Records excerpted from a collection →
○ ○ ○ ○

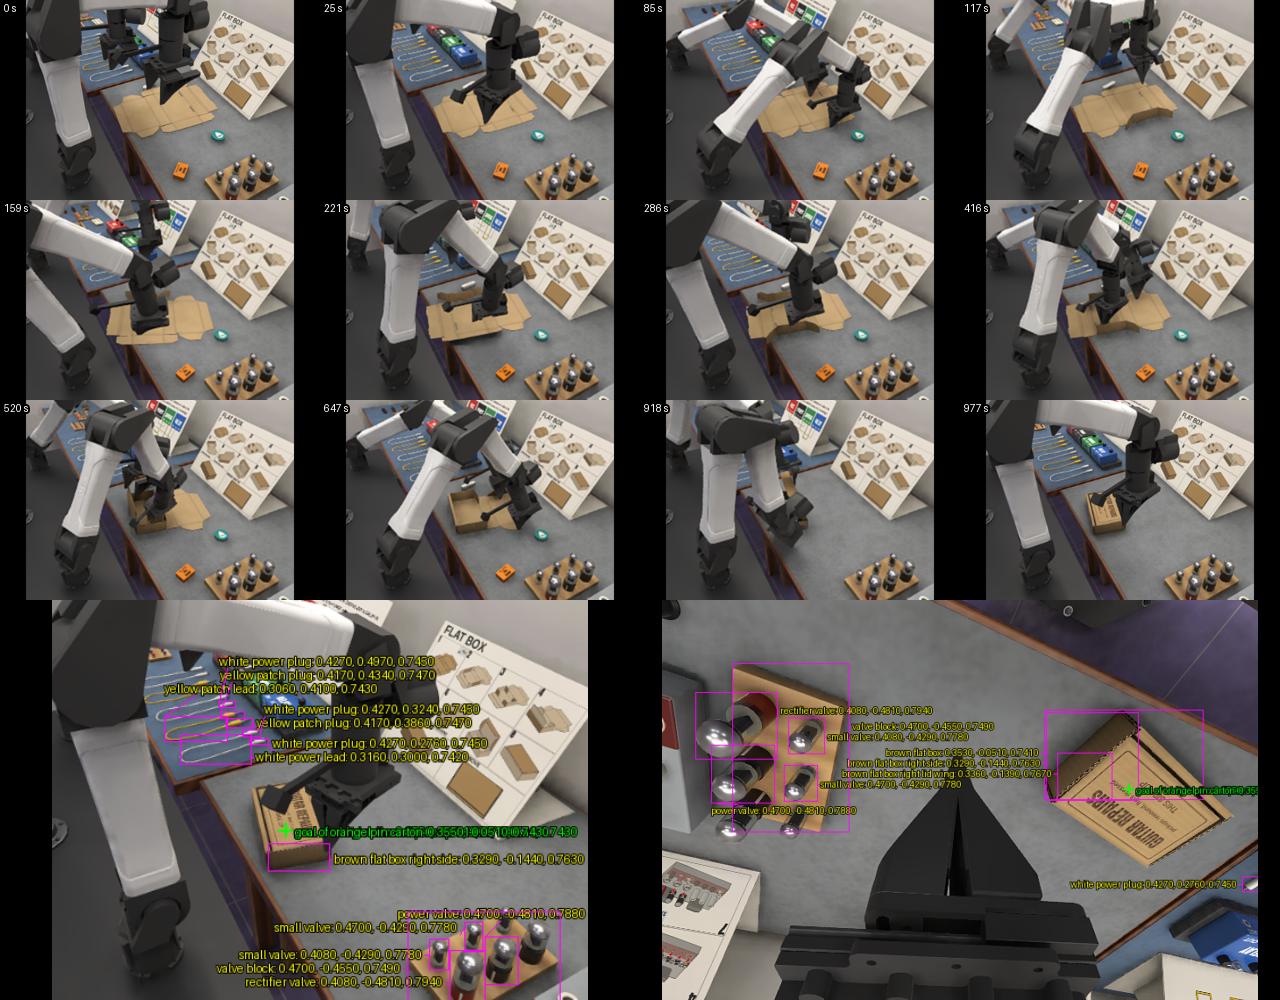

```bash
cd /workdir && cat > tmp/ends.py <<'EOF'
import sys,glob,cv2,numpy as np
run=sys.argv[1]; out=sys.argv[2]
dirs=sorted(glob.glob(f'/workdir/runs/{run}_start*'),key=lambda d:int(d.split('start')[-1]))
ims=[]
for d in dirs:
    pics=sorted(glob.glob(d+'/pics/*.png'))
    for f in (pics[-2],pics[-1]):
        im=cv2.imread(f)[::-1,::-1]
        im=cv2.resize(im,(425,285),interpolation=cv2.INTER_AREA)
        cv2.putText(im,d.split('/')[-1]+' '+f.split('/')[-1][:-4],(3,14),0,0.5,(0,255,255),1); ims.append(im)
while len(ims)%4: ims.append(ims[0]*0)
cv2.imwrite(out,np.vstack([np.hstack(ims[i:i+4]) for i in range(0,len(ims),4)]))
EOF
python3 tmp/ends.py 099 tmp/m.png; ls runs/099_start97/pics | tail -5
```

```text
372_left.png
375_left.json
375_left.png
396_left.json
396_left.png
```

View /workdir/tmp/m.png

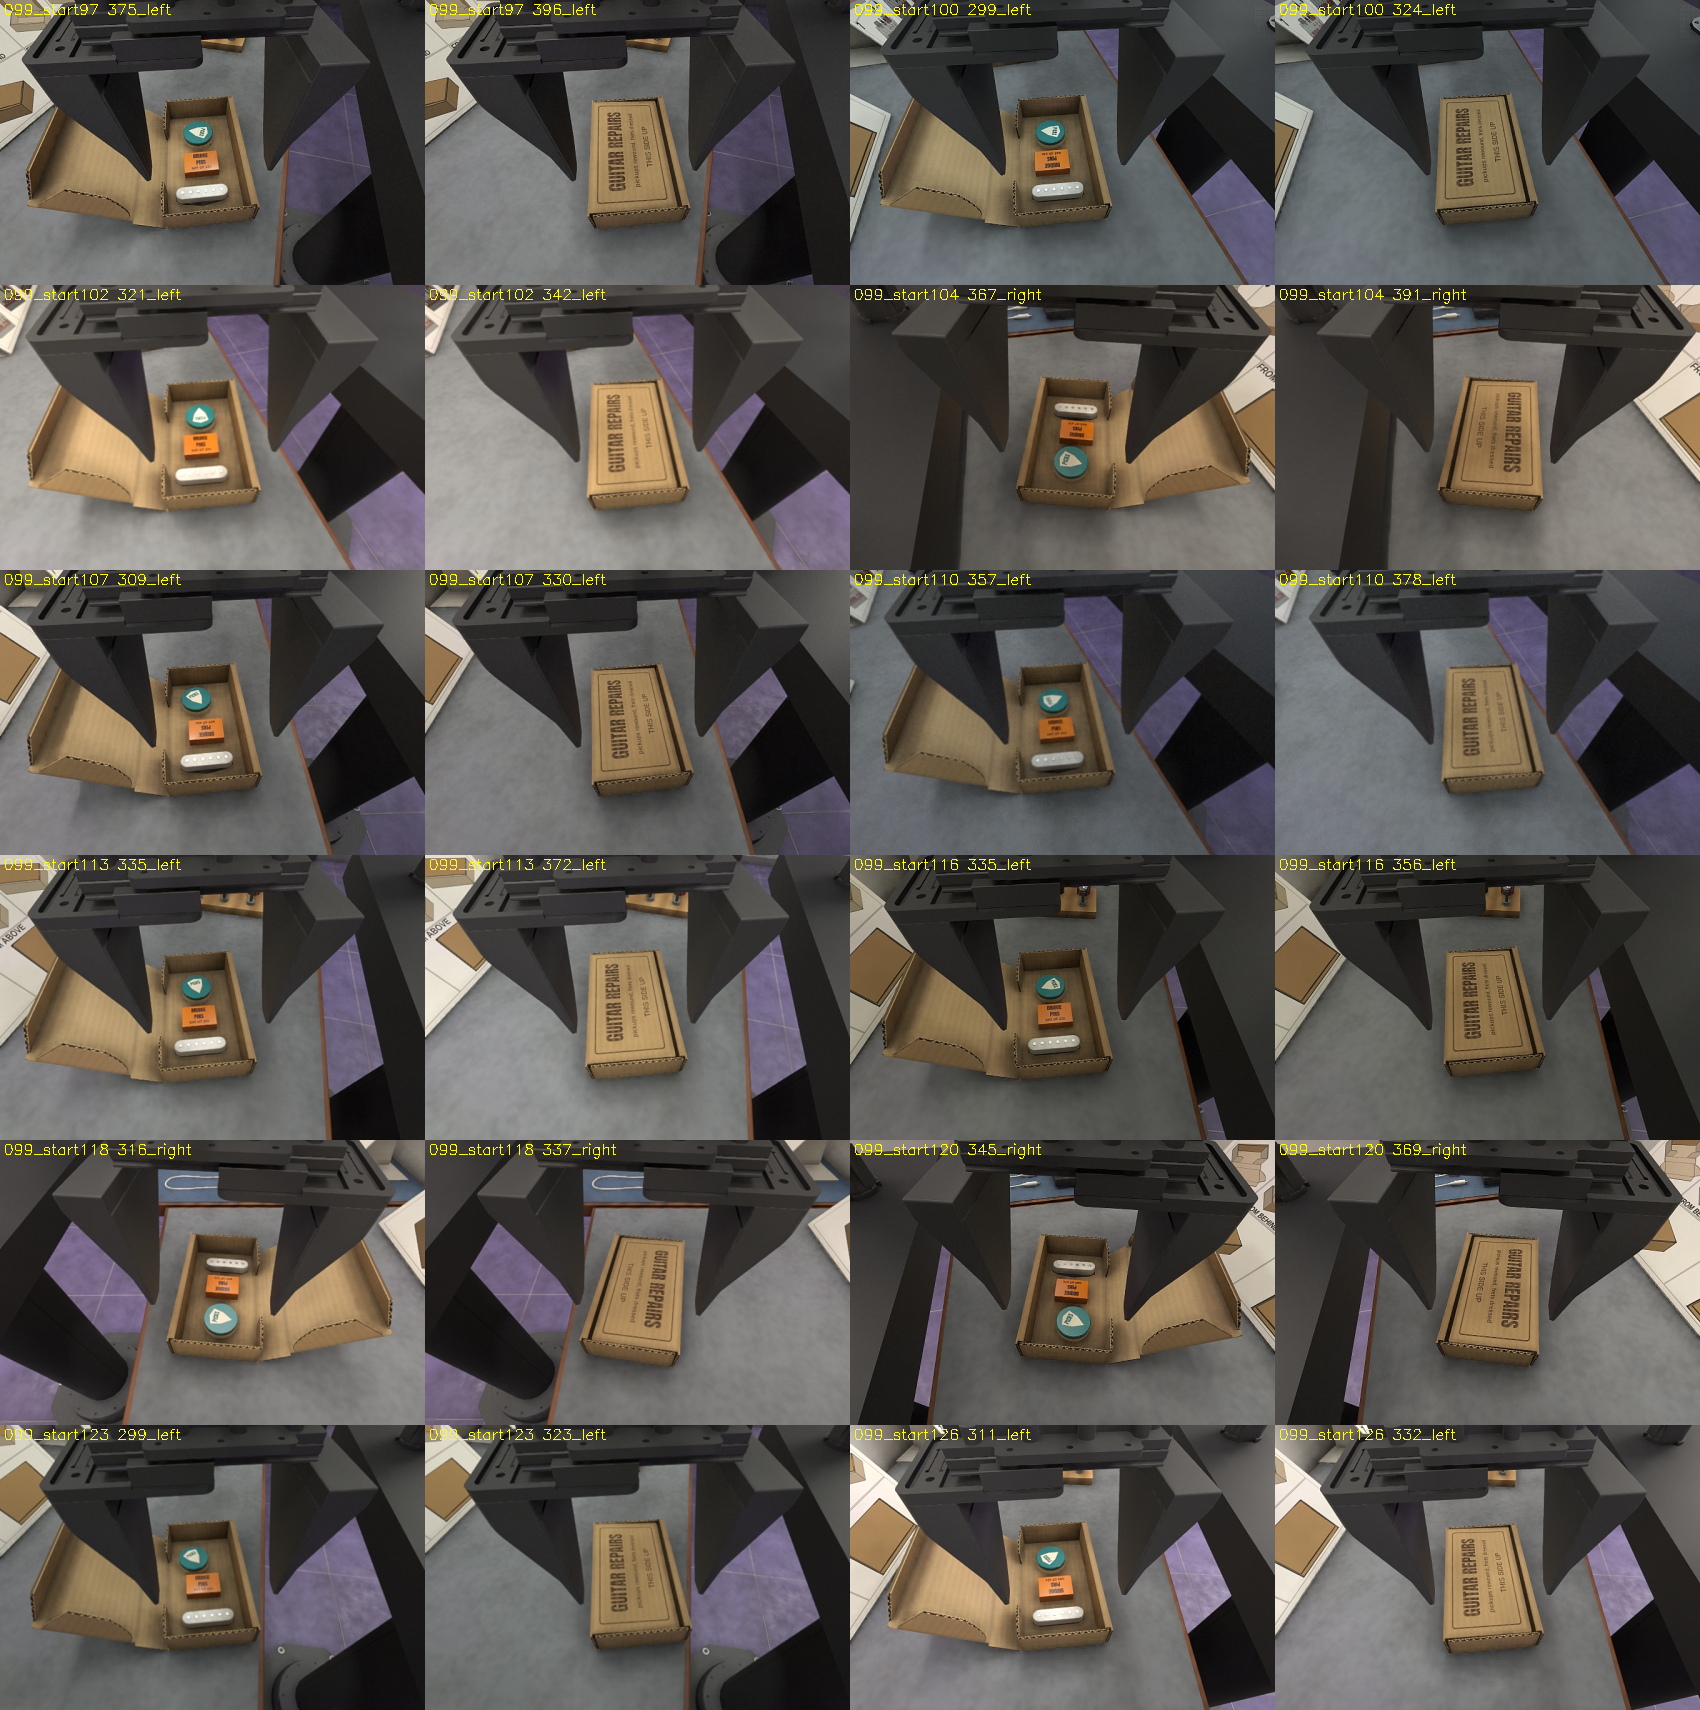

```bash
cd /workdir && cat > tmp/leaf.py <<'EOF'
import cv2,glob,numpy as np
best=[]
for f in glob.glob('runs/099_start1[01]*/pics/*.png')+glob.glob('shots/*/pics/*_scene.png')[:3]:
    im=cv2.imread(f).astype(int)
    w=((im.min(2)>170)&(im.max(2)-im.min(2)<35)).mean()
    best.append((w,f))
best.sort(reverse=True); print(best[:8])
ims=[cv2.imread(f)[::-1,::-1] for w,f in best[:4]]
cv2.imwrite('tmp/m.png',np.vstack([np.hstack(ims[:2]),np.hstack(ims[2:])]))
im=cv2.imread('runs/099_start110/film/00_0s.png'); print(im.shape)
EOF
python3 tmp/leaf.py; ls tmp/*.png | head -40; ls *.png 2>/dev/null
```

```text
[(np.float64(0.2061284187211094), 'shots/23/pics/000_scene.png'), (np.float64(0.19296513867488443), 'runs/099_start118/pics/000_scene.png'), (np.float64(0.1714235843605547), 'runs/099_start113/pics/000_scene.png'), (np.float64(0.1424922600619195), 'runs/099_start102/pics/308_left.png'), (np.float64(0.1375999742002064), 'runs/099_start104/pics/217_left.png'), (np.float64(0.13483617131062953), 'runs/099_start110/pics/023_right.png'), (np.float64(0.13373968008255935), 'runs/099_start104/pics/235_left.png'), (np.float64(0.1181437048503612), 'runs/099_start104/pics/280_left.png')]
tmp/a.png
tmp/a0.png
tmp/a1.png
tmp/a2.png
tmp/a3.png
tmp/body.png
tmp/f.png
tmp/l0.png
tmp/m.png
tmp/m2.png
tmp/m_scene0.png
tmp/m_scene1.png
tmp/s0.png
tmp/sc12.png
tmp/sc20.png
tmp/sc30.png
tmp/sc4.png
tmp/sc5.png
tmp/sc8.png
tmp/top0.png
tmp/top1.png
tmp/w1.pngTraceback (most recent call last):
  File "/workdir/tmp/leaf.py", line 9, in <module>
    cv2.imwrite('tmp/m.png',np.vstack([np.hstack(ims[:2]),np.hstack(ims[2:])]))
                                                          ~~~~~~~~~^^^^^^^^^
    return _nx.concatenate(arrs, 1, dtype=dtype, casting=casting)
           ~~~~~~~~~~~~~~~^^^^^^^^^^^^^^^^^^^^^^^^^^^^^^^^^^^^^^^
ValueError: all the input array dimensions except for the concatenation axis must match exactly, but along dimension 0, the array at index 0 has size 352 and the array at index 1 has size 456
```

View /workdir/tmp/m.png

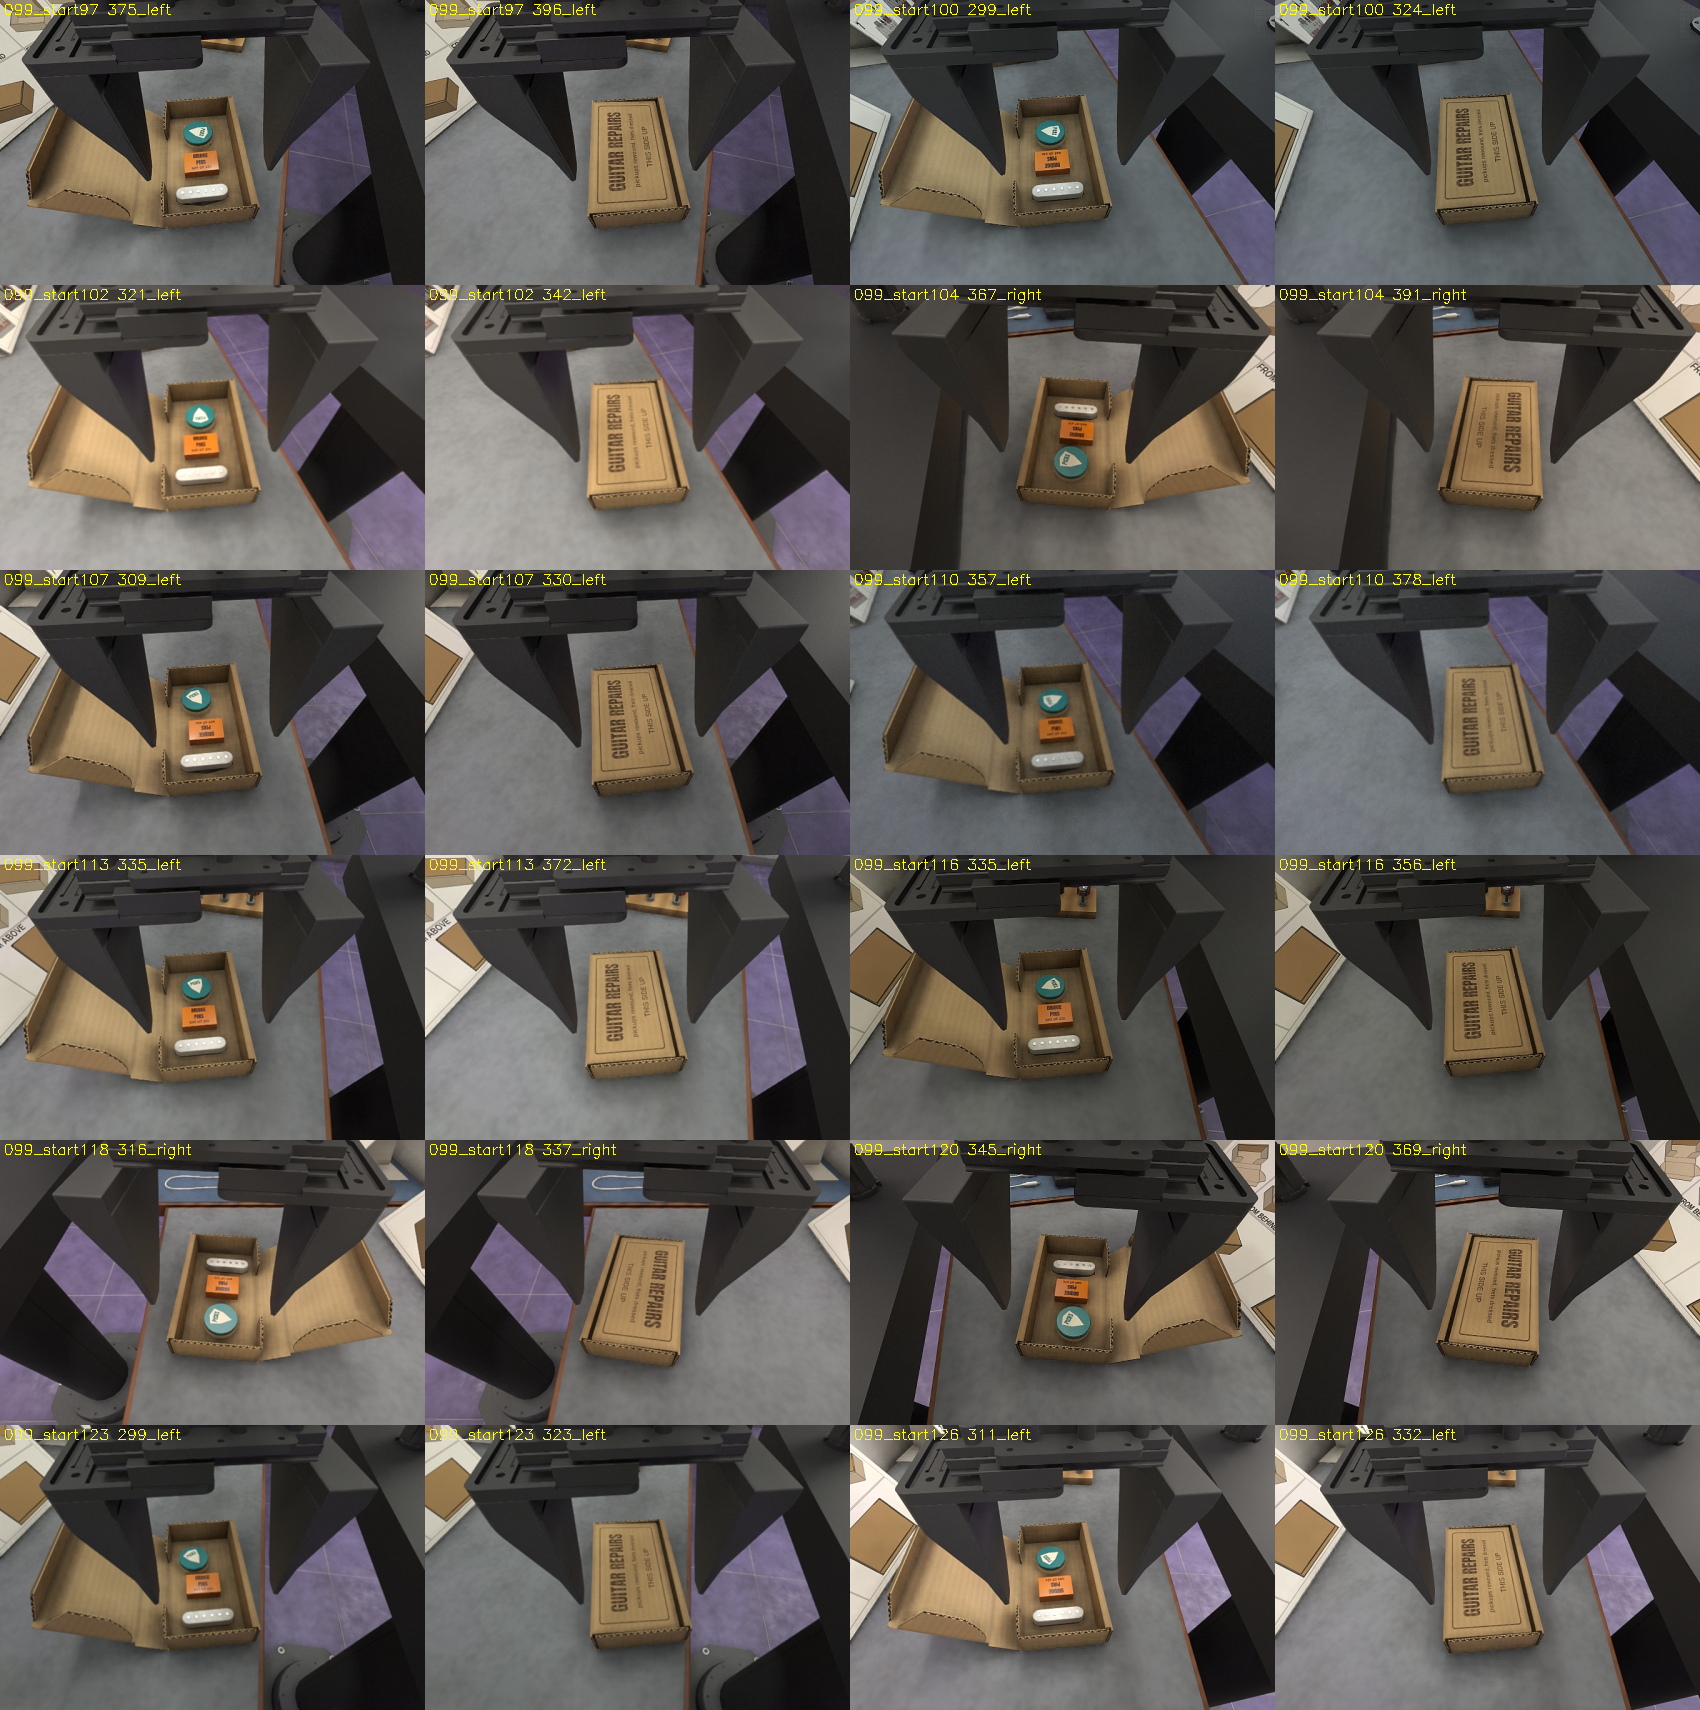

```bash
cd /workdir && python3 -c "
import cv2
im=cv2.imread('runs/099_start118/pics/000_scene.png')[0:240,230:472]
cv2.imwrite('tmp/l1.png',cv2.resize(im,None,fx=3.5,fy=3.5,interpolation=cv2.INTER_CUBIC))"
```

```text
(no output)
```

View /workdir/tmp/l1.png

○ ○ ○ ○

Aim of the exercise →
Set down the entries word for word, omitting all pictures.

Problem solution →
```bash
cd /workdir && cat > tmp/ends.py <<'EOF'
import sys,glob,cv2,numpy as np
run=sys.argv[1]; out=sys.argv[2]
dirs=sorted(glob.glob(f'/workdir/runs/{run}_start*'),key=lambda d:int(d.split('start')[-1]))
ims=[]
for d in dirs:
    pics=sorted(glob.glob(d+'/pics/*.png'))
    for f in (pics[-2],pics[-1]):
        im=cv2.imread(f)[::-1,::-1]
        im=cv2.resize(im,(425,285),interpolation=cv2.INTER_AREA)
        cv2.putText(im,d.split('/')[-1]+' '+f.split('/')[-1][:-4],(3,14),0,0.5,(0,255,255),1); ims.append(im)
while len(ims)%4: ims.append(ims[0]*0)
cv2.imwrite(out,np.vstack([np.hstack(ims[i:i+4]) for i in range(0,len(ims),4)]))
EOF
python3 tmp/ends.py 099 tmp/m.png; ls runs/099_start97/pics | tail -5
```

```text
372_left.png
375_left.json
375_left.png
396_left.json
396_left.png
```

View /workdir/tmp/m.png


```bash
cd /workdir && cat > tmp/leaf.py <<'EOF'
import cv2,glob,numpy as np
best=[]
for f in glob.glob('runs/099_start1[01]*/pics/*.png')+glob.glob('shots/*/pics/*_scene.png')[:3]:
    im=cv2.imread(f).astype(int)
    w=((im.min(2)>170)&(im.max(2)-im.min(2)<35)).mean()
    best.append((w,f))
best.sort(reverse=True); print(best[:8])
ims=[cv2.imread(f)[::-1,::-1] for w,f in best[:4]]
cv2.imwrite('tmp/m.png',np.vstack([np.hstack(ims[:2]),np.hstack(ims[2:])]))
im=cv2.imread('runs/099_start110/film/00_0s.png'); print(im.shape)
EOF
python3 tmp/leaf.py; ls tmp/*.png | head -40; ls *.png 2>/dev/null
```

```text
[(np.float64(0.2061284187211094), 'shots/23/pics/000_scene.png'), (np.float64(0.19296513867488443), 'runs/099_start118/pics/000_scene.png'), (np.float64(0.1714235843605547), 'runs/099_start113/pics/000_scene.png'), (np.float64(0.1424922600619195), 'runs/099_start102/pics/308_left.png'), (np.float64(0.1375999742002064), 'runs/099_start104/pics/217_left.png'), (np.float64(0.13483617131062953), 'runs/099_start110/pics/023_right.png'), (np.float64(0.13373968008255935), 'runs/099_start104/pics/235_left.png'), (np.float64(0.1181437048503612), 'runs/099_start104/pics/280_left.png')]
tmp/a.png
tmp/a0.png
tmp/a1.png
tmp/a2.png
tmp/a3.png
tmp/body.png
tmp/f.png
tmp/l0.png
tmp/m.png
tmp/m2.png
tmp/m_scene0.png
tmp/m_scene1.png
tmp/s0.png
tmp/sc12.png
tmp/sc20.png
tmp/sc30.png
tmp/sc4.png
tmp/sc5.png
tmp/sc8.png
tmp/top0.png
tmp/top1.png
tmp/w1.pngTraceback (most recent call last):
  File "/workdir/tmp/leaf.py", line 9, in <module>
    cv2.imwrite('tmp/m.png',np.vstack([np.hstack(ims[:2]),np.hstack(ims[2:])]))
                                                          ~~~~~~~~~^^^^^^^^^
    return _nx.concatenate(arrs, 1, dtype=dtype, casting=casting)
           ~~~~~~~~~~~~~~~^^^^^^^^^^^^^^^^^^^^^^^^^^^^^^^^^^^^^^^
ValueError: all the input array dimensions except for the concatenation axis must match exactly, but along dimension 0, the array at index 0 has size 352 and the array at index 1 has size 456
```

View /workdir/tmp/m.png


```bash
cd /workdir && python3 -c "
import cv2
im=cv2.imread('runs/099_start118/pics/000_scene.png')[0:240,230:472]
cv2.imwrite('tmp/l1.png',cv2.resize(im,None,fx=3.5,fy=3.5,interpolation=cv2.INTER_CUBIC))"
```

```text
(no output)
```

View /workdir/tmp/l1.png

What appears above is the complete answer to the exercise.